No matter how one looks at all of this, it is impressive. There will always be the need for closed environments for testing and grades, but why lock away original thoughts? The fact that there are open accidents happening all over the educational blogosphere gives me hope. Anyone care to chime in on any of that insanity?

The Revolution is in Full Swing

I got back from an interesting little unconference experience yesterday where Brad Kozlek and I attended the WordCamp ED at George Mason University in Virginia. It might seem strange that a couple of guys working a University wide blogging solution built on MovableType would have the nerve to go and spend the day with other faculty and staff doing the same, but with WordPress as the focus. I was convinced that the trip would be worth it and the discussion would center on the power of open publishing platforms for teaching and learning. I wasn’t disappointed. Nearly the entire day focused on the outcomes and practices being realized via a campus wide blogging platform. It was cool to see people giving up a Saturday to get together and talk.

One of the big reasons I wanted to go was to get to finally meet Jim Groom in person. Jim is a passionate educational technologist who runs the Blogs at University of Mary Washington service. His work has been an inspiration to lots of people trying to free learning content across campuses. If you read his blog you know he is really into shattering the status quo and destroying the walls that have captured our institutional content for the last 10 years. Let me just say that his presentation rocked and it pushed Brad and I to spend nearly the entire 4 hour drive back to State College talking about how we are also thinking these thoughts — and frankly how to push a little harder.

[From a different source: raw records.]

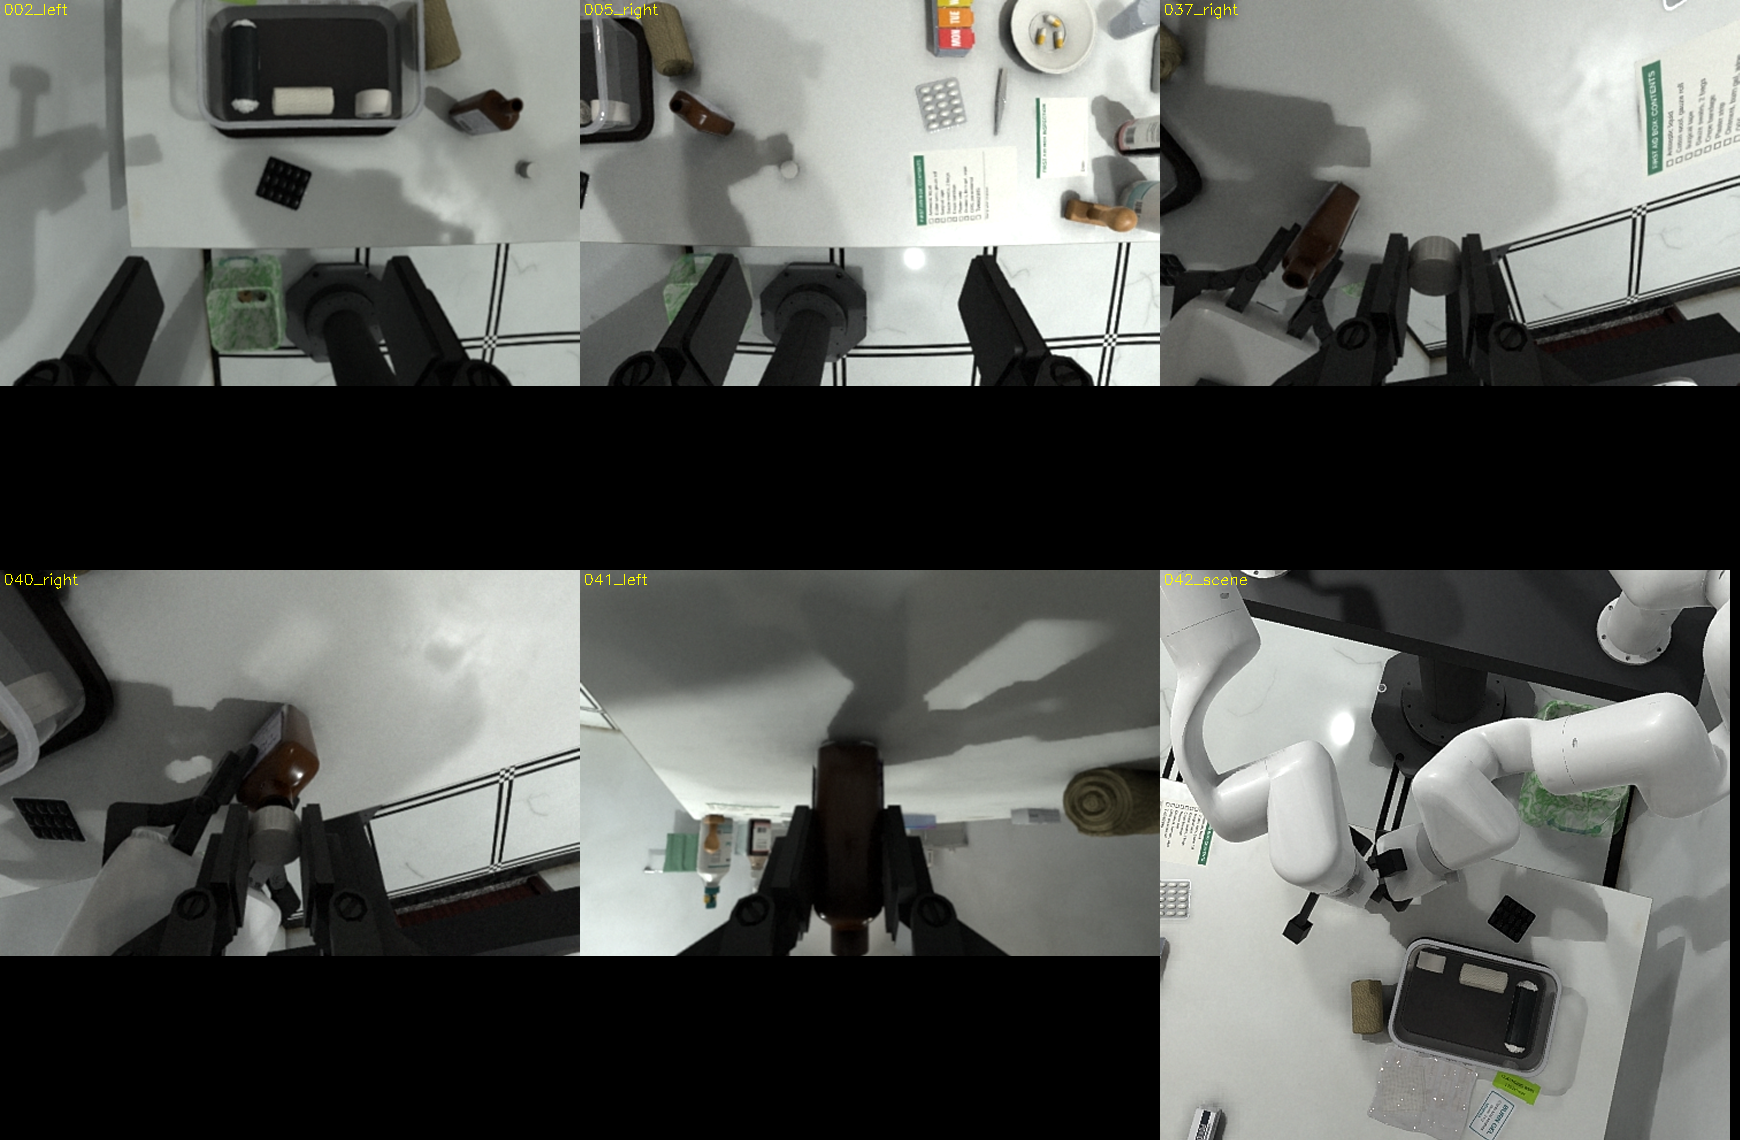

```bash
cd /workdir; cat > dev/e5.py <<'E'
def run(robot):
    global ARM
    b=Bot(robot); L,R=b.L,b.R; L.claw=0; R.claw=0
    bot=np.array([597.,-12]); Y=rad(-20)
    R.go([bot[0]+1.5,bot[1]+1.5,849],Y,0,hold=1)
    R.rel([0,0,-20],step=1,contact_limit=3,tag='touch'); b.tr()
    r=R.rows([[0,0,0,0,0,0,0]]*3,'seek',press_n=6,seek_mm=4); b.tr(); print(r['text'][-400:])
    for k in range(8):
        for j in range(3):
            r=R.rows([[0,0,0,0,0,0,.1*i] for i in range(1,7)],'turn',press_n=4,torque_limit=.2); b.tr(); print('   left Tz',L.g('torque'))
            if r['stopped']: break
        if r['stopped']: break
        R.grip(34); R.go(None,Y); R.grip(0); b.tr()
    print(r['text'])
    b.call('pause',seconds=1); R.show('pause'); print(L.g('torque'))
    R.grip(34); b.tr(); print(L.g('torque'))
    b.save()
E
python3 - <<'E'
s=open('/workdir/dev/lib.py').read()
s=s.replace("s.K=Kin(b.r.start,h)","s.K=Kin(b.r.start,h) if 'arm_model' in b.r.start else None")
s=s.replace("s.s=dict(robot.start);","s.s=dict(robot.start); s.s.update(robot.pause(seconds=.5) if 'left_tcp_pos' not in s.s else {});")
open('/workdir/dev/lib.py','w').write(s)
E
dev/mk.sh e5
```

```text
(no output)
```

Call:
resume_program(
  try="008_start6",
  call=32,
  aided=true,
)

It was great finally meeting Jim Groom.

It was great finally meeting Jim Groom.

His talk was titled Permanent Revolution and told the story of how important it is that we promote the use of open publishing spaces to save the academy. He told it with the intensity and emotion of a man worthy of the nickname, The Reverend. He makes the claim that the “Notion of the Permanent Revolution” is at the core of what we are trying to do with education — we need ways to rethink the digital space we are living in and how to take advantage of the affordances inherent in instant publishing. He claims that WordPress is a platform for revolution, but was quick to point to us and say the tools don’t matter just the ways we allow them to be used. His assertion is that we must work to liberate student content — in the LMS/CMS model students must pour it in and then after the course it gets packaged up, archived, deleted, and ultimately becomes inaccessible to the creator. It isolates the contribution. In the blog world, it belongs to the individual and the individual decides how to share it with the community (or the class).

A great talk that I wish was given more time. What I really wanted to do was explore the underlying principles with his talk and walk away from any thoughts of “my platform is better than yours.” I think Jim and I were both very interested in talking about affordances of the concept, not of the individual tools. He and I are going to be joining forces with Brian Lamb, D’Arcy Norman, and Alan Levine at ELI in January to present a session on the use of personal publishing tools to drive educational practice … I can’t wait to have the conversation with he and the rest of that crew.

At the end of the day, it was a very worth while trip and one that has me thinking more critically about the notion of openness on our campus — and how much louder we need to be shouting for its creation.